Chapitre 18
Ma réponse a d'abord surpris Kaylan. Il a mis un moment à comprendre que j'étais tout à fait sérieuse, même si ma demande m'a moi-même surprise. Quelle meilleure façon de connaître quelqu'un qu'en découvrant l'endroit où il se sent le mieux ?
Kaylan m'a guidée à travers le dédale de tentes, me jetant de rapides coups d'œil de temps à autres, comme en espérant que je change d'avis. Cependant, même si j'en viens à me demander si c'est vraiment une bonne idée à mesure que les tentes se raréfient, je ne reviens pas sur ma décision. Kaylan a conscience que s'il veut gagner ma confiance, il ne peut pas refuser ma demande. C'est également pour moi une façon de vérifier ses véritables intentions.
À mesure que nous nous éloignons du centre du camp, le paysage se vide et les dernières traces de vie humaine disparaissent. J'en viens à me demander si nous ne sommes pas sortis du camp.
Soudain, Kaylan s'arrête et je fais encore quelques pas avant de m'en rendre compte. Lorsque je me retourne vers lui, il me dit :
— C'est ici.
Ici ? Je fais un tour complet sur moi-même sans distinguer plus que le vide à perte de vue. Le sable du sol trop sec vole sur mes pieds alors qu'un léger vent se lève et le ciel démesurément bleu n'en finit plus de s'étendre.
Kaylan doit percevoir mon trouble car il ajoute :
— Bien-sûr, ce n'est pas le bon moment.
Le regard qu'il me lance me conforte dans ma décision. Je sens dans ses yeux une peur nouvelle : celle de se dévoiler.
Je fais un pas dans sa direction et souffle :
— Et quel est le meilleur moment, dans ce cas ?
Son regard glisse le long de mon visage et s'arrête juste au-dessous de mon menton.
— La nuit. C'est ici que l'on voit le mieux les étoiles, loin des lumières et des bruits du camp. Ici, il n'y a que le silence. Aucun devoir à accomplir.

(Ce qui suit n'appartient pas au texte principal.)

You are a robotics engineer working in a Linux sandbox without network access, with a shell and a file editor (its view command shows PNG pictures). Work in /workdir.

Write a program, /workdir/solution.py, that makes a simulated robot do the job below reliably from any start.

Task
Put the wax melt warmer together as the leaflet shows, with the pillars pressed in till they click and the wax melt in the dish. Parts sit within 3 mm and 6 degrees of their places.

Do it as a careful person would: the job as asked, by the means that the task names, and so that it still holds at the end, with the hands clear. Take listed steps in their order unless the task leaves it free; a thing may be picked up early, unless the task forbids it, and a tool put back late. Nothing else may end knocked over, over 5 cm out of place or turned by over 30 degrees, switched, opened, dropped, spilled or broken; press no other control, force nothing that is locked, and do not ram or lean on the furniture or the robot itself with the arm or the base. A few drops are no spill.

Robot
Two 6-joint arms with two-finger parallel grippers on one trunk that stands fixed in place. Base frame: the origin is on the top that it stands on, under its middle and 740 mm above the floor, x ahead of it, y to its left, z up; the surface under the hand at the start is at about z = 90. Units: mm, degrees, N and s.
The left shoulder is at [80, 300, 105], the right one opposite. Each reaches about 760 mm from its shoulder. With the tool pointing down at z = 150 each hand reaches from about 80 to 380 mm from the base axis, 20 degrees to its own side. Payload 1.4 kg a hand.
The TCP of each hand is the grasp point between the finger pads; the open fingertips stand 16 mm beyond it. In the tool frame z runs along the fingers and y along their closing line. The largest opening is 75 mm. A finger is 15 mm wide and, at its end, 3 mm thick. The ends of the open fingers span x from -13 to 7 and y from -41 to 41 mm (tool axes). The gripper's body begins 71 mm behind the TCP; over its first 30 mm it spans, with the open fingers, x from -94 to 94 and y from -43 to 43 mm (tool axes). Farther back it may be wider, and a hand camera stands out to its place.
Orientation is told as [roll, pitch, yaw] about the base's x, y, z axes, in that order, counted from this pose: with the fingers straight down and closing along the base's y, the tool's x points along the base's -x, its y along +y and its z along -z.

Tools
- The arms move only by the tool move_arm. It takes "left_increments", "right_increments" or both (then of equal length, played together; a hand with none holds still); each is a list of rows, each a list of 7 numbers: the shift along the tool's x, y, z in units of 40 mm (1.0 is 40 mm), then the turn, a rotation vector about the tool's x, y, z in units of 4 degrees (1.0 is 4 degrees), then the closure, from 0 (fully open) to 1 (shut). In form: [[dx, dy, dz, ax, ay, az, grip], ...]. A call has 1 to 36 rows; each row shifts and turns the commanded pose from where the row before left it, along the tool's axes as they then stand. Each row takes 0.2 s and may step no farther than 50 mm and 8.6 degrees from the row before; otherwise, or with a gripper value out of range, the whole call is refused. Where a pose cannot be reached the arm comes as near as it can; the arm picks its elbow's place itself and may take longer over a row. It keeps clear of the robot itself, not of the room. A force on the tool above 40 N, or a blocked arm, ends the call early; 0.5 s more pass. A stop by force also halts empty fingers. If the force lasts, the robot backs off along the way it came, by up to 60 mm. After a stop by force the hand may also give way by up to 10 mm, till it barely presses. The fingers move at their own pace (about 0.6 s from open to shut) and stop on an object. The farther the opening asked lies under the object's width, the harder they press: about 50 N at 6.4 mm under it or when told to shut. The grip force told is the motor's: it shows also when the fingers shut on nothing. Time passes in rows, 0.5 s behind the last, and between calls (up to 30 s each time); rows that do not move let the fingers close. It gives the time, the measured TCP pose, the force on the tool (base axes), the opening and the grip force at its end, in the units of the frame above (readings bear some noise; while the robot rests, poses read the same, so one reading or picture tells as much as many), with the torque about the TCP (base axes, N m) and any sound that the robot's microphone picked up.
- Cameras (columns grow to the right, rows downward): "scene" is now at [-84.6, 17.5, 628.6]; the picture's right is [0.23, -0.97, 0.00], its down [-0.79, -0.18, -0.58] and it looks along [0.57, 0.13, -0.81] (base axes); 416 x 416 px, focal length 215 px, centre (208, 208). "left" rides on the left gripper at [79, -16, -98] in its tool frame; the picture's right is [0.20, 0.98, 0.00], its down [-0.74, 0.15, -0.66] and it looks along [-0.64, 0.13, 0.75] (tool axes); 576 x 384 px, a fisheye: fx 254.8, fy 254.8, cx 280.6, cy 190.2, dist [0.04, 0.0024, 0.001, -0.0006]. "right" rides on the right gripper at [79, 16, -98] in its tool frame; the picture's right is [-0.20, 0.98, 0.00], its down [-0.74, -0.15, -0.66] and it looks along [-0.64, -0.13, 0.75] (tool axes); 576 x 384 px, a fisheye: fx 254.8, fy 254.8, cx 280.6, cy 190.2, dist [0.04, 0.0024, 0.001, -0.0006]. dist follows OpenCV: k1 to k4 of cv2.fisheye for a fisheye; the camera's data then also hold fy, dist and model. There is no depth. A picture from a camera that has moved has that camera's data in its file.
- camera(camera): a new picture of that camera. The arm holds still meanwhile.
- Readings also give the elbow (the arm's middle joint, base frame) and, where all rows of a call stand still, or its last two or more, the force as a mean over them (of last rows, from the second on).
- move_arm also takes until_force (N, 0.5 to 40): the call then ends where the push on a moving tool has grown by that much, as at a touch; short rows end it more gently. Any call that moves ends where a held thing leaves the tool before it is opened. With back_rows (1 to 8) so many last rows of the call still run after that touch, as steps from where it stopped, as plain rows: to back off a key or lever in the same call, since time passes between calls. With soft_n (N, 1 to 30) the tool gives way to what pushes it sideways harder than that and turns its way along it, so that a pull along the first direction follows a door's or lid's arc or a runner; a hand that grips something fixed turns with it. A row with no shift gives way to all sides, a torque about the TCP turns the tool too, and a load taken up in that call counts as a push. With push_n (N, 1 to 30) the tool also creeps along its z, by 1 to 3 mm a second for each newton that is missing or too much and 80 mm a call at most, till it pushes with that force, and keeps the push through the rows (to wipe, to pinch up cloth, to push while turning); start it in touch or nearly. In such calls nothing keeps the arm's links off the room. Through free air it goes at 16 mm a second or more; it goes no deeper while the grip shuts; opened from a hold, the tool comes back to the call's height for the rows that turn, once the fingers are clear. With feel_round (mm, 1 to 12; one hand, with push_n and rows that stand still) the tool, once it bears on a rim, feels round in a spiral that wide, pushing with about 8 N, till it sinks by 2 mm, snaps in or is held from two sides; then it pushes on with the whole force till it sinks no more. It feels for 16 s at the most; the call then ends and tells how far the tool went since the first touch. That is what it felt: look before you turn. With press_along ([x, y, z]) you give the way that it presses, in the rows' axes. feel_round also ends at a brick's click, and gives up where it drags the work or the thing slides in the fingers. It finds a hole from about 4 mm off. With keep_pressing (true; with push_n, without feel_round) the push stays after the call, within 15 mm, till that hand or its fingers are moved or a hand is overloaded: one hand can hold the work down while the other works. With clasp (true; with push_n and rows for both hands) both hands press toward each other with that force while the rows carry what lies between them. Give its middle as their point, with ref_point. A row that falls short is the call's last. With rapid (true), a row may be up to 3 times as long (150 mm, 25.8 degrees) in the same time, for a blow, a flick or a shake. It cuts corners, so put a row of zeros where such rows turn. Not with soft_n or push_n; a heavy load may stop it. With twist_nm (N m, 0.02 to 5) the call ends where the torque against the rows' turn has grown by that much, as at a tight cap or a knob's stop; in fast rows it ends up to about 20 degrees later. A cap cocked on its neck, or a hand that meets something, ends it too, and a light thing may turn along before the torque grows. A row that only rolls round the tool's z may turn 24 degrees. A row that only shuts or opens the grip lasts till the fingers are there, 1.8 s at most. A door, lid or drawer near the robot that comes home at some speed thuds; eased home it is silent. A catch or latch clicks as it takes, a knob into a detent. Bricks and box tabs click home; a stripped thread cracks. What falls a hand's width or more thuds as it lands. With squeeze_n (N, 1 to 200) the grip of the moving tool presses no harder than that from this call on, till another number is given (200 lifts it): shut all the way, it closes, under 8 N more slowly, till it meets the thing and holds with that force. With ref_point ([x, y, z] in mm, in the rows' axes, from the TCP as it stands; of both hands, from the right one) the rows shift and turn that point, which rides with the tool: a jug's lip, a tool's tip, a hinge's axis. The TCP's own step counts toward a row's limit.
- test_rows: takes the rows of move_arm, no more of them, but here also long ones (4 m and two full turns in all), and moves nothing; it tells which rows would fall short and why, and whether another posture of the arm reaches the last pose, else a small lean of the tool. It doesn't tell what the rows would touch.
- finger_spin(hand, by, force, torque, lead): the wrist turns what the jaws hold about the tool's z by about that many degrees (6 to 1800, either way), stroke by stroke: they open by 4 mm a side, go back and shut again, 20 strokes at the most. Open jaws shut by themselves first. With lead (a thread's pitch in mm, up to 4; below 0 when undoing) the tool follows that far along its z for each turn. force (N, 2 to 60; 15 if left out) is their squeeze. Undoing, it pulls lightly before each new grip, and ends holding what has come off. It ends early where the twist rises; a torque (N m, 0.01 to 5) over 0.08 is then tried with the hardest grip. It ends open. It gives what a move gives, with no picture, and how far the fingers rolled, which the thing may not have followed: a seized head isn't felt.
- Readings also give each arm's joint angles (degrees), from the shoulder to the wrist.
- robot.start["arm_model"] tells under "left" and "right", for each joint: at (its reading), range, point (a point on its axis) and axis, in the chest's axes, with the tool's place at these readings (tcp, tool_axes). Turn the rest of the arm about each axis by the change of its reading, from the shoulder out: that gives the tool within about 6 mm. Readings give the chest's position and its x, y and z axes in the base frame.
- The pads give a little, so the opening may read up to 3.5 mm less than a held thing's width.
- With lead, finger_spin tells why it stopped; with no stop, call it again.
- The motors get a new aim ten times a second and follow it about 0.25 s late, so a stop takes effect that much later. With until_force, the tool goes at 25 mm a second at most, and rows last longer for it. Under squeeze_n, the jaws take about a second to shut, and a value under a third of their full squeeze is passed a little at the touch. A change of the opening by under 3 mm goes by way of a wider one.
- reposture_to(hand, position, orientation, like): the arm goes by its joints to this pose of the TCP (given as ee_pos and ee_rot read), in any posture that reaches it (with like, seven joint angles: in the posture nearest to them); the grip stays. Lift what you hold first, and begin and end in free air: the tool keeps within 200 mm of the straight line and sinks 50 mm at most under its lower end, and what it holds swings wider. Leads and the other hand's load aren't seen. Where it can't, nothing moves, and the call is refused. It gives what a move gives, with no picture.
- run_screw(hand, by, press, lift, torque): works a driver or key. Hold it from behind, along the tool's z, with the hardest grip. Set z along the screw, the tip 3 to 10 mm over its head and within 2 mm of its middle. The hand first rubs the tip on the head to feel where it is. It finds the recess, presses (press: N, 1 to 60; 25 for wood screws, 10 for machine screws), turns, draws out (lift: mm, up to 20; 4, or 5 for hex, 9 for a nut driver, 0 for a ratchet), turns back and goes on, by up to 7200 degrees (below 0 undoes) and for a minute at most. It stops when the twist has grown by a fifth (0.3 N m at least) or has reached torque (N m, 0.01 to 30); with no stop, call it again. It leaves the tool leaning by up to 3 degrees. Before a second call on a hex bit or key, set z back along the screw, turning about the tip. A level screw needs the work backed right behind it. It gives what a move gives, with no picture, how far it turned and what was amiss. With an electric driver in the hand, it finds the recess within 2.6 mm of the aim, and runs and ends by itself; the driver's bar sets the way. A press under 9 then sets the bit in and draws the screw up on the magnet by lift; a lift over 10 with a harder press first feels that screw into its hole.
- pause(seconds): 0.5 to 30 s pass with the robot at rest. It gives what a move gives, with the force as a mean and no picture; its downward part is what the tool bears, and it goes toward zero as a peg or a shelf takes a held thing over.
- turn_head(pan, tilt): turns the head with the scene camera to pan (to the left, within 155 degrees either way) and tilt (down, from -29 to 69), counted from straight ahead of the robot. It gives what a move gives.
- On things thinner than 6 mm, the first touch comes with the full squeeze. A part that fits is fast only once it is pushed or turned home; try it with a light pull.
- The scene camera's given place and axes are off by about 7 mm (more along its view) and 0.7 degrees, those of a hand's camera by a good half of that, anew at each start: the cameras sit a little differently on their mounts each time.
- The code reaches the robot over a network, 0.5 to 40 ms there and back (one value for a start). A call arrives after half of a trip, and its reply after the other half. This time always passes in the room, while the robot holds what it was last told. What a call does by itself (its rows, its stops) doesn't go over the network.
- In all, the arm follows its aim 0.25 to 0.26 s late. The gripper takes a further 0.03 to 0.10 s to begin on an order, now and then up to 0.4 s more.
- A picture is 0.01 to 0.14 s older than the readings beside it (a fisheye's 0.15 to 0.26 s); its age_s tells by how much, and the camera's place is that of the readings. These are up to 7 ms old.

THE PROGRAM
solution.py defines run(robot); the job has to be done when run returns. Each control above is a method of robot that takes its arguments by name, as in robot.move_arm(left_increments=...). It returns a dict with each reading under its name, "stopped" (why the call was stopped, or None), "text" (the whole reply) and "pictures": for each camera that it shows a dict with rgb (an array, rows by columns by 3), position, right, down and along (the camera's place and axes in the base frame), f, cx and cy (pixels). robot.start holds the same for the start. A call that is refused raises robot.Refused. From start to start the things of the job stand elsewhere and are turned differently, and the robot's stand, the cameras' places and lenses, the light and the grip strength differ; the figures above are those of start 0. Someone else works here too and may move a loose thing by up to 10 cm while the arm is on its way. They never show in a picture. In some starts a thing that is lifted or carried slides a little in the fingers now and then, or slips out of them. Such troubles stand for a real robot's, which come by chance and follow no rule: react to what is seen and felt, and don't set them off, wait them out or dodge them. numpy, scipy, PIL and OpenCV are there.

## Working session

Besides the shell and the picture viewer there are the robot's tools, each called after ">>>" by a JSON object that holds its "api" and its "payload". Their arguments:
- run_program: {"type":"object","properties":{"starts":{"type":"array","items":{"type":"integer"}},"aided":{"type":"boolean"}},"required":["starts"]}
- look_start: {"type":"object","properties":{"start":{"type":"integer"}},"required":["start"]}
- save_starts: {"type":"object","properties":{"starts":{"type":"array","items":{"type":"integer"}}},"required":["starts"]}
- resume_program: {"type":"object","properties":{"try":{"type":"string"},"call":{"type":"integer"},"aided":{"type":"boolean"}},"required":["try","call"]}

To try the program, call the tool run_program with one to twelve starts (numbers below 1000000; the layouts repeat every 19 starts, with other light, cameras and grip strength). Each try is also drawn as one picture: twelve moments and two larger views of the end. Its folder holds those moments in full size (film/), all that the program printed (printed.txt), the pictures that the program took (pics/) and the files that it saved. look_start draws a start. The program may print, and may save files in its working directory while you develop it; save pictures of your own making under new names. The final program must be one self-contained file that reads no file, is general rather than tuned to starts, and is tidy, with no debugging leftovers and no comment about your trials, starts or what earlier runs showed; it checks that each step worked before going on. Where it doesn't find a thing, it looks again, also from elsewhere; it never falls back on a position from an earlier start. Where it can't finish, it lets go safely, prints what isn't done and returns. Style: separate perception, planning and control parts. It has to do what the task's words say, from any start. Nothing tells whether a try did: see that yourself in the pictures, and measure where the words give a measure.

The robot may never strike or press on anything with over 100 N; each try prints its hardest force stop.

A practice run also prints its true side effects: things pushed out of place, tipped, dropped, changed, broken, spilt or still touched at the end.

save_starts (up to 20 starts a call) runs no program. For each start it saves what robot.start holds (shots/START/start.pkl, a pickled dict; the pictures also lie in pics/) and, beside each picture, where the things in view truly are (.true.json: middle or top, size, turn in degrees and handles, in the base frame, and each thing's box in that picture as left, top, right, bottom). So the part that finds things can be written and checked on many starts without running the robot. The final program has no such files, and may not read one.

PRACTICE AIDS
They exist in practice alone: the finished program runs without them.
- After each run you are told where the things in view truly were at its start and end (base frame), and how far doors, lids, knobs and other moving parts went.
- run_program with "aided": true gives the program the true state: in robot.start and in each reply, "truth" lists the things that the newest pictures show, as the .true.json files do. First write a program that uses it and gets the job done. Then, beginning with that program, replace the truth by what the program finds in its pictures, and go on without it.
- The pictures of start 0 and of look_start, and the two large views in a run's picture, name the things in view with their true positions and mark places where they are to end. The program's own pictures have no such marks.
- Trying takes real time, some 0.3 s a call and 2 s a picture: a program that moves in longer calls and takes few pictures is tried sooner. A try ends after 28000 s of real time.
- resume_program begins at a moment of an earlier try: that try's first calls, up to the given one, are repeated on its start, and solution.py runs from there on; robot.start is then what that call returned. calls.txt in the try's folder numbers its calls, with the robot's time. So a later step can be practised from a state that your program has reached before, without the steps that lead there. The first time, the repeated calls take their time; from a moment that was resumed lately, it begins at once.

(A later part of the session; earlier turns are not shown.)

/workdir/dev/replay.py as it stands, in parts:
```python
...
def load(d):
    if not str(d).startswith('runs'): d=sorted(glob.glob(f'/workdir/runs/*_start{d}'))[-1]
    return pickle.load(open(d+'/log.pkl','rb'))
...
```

Juste les étoiles et moi pour les contempler.
Il détourne son regard vers l'horizon vierge et j'en profite pour le scruter attentivement. Une mince estafilade, cicatrisée depuis longtemps, longe sa mâchoire. En plissant les yeux et aidée par le soleil, j'en distingue des dizaines d'autres, trop minces pour être remarquées au premier coup d'œil.
— Que regardez-vous ?
Je sursaute. Il me fixe à nouveau, en ayant cette fois retrouvé son assurance habituelle.
— Cela ne vous suffit-il pas de me laisser dans le silence après que je me suis ouvert à vous ? Avez-vous également besoin de me dévisager comme un inconnu ?
— Ce n'est pas-
Il ne me laisse pas finir et soupire :
— Laissez tomber. C'était stupide. Ce n'était certainement pas ce que vous attendiez de moi. Je vous présente mes excuses. Rentrons au camp.
Ses mots me laissent pantoise. Est-ce donc ainsi qu'il me voit ? Qu'il se voit ? Croit-il à ce point que ce qu'il pense n'a aucune importance aux yeux des autres ?
Je ne devrais certainement pas m'en faire pour lui, pas me sentir si impliquée auprès de ses pensées. Surtout, je ne devrais pas autant désirer apprendre à le connaître.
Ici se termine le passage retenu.